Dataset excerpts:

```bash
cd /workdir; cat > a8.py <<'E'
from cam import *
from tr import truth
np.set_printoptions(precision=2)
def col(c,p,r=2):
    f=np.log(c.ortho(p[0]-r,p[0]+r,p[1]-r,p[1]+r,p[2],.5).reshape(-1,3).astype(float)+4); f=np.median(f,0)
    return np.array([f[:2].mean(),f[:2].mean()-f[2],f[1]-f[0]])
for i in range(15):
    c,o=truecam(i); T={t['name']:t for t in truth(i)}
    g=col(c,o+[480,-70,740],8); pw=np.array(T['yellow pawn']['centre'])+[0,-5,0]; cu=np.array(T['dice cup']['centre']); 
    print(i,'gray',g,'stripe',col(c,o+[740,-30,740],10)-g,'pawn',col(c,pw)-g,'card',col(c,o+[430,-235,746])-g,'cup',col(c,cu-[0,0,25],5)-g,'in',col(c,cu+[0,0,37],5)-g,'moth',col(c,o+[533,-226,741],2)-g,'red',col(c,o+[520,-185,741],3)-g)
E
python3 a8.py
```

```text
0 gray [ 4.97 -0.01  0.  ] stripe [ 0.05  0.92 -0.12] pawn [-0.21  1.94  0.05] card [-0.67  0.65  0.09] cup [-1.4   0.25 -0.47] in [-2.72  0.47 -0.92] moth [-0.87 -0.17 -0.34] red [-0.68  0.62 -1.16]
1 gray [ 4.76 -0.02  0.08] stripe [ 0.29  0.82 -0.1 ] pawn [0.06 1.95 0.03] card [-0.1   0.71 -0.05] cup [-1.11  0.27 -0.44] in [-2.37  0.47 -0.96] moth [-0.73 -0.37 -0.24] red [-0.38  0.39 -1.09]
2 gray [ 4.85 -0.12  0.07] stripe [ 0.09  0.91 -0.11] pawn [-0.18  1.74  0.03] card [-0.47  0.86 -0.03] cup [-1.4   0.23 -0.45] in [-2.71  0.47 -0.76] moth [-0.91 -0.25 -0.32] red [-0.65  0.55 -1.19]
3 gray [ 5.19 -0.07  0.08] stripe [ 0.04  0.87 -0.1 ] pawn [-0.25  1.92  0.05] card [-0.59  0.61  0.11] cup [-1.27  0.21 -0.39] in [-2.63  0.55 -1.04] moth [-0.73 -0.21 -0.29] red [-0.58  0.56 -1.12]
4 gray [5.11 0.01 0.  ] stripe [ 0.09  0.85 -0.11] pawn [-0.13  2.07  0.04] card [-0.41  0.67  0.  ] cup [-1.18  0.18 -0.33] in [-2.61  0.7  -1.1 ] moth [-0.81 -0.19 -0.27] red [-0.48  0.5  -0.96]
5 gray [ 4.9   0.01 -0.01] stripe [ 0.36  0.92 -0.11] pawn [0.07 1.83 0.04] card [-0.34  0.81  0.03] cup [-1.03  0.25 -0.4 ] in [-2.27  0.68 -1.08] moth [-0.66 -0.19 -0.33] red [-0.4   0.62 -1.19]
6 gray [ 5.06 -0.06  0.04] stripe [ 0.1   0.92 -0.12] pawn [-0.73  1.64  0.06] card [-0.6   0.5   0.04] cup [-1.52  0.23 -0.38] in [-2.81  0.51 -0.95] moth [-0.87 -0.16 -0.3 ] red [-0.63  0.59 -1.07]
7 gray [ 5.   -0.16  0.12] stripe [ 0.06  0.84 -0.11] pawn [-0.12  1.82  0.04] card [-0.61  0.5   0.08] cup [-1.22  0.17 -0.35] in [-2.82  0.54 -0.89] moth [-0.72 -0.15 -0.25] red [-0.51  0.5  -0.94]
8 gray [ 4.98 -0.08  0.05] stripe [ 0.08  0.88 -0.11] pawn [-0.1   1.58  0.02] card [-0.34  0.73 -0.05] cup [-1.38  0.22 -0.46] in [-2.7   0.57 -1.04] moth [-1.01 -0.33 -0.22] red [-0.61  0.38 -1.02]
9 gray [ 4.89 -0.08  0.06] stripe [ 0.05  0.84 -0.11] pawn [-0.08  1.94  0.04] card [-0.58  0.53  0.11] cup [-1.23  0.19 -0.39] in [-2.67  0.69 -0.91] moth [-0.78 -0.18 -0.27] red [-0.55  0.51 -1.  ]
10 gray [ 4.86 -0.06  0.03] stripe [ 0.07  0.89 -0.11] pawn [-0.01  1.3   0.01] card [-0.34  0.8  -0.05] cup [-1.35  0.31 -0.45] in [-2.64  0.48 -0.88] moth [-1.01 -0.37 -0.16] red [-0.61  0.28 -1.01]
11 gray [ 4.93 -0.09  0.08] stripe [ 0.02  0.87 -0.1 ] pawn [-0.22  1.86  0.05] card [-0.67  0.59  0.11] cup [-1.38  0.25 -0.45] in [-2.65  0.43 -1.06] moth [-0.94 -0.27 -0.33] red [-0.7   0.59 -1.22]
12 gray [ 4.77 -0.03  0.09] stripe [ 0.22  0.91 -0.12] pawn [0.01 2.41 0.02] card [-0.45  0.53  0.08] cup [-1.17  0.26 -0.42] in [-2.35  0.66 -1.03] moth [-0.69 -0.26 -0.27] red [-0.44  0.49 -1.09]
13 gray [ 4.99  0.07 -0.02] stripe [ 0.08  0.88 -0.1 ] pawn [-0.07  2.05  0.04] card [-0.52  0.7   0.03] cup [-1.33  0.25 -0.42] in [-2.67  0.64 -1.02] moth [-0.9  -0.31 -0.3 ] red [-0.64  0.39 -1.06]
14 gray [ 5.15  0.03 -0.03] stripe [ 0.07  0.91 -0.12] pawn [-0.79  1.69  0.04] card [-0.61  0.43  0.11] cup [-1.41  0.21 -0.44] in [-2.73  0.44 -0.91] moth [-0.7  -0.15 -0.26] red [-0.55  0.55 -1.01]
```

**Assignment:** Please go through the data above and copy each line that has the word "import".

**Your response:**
from cam import *
from tr import truth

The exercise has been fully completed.